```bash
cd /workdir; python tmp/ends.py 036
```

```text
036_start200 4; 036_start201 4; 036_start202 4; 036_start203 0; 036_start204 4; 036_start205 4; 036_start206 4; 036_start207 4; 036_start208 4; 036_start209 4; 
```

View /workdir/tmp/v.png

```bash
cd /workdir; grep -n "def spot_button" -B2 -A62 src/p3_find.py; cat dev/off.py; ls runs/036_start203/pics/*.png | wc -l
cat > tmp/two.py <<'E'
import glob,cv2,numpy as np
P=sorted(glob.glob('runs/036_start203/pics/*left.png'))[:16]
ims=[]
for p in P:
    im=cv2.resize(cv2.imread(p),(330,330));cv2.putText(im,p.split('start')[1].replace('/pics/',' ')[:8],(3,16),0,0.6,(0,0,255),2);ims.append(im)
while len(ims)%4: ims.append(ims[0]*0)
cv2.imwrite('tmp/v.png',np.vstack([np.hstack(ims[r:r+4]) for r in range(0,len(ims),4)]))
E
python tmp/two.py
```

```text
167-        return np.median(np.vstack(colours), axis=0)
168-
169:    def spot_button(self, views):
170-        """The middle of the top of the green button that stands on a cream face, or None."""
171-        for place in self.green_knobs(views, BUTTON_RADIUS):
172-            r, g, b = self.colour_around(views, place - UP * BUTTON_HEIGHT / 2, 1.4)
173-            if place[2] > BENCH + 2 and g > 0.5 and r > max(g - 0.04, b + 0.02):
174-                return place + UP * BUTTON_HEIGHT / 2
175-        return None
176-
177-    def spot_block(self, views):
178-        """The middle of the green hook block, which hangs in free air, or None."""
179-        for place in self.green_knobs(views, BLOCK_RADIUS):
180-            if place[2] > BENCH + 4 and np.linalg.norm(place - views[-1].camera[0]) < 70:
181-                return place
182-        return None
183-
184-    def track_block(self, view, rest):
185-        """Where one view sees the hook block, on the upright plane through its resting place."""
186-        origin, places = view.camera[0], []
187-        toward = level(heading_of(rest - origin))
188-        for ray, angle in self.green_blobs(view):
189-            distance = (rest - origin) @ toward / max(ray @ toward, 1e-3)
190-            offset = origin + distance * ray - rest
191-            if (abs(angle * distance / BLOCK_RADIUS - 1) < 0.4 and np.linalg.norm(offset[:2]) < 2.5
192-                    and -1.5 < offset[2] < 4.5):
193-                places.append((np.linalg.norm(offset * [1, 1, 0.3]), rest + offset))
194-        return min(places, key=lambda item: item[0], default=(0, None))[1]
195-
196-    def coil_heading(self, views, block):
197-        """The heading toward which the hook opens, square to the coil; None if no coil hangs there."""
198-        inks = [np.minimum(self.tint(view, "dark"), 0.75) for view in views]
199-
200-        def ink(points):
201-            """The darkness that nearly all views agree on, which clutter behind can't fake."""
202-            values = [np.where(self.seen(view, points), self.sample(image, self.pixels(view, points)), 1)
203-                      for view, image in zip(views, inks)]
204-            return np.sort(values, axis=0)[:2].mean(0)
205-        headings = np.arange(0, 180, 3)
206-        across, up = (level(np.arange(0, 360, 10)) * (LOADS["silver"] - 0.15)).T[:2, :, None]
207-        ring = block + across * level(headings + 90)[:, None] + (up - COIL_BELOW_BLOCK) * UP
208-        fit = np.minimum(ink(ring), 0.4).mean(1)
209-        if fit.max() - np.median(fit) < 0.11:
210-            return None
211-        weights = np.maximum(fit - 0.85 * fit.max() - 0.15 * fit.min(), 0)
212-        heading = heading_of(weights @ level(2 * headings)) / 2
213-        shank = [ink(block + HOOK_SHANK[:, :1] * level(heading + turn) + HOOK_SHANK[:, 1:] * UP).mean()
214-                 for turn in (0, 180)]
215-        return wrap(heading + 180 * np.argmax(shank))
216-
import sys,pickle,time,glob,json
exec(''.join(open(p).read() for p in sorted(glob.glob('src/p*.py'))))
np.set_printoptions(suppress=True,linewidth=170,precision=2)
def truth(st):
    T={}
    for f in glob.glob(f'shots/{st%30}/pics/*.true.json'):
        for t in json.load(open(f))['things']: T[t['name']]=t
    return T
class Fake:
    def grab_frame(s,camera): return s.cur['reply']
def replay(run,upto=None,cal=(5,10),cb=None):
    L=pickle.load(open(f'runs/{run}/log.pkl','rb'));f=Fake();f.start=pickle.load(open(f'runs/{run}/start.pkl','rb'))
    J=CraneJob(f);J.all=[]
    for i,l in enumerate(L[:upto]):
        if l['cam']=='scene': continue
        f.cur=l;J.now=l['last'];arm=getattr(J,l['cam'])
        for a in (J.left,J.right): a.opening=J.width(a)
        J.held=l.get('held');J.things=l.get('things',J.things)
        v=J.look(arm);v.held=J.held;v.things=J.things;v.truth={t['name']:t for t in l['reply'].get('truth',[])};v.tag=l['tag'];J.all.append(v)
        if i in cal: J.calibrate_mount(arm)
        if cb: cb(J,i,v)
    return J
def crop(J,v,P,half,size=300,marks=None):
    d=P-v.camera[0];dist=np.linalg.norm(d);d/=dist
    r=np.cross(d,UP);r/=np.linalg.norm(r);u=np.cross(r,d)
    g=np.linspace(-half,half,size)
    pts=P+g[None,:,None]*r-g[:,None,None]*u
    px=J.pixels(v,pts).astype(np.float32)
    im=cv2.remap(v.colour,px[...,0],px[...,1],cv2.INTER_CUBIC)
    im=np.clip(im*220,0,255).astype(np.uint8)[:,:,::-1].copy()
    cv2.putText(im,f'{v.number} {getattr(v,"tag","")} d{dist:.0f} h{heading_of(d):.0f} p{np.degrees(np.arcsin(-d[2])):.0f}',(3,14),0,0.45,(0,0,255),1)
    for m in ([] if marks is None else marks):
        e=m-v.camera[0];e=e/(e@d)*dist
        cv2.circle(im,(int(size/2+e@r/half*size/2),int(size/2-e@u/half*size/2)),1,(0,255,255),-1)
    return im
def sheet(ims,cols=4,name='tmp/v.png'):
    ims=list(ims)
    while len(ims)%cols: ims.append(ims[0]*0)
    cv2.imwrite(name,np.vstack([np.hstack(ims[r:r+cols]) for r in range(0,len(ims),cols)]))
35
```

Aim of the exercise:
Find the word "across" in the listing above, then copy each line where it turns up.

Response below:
206-        across, up = (level(np.arange(0, 360, 10)) * (LOADS["silver"] - 0.15)).T[:2, :, None]
207-        ring = block + across * level(headings + 90)[:, None] + (up - COIL_BELOW_BLOCK) * UP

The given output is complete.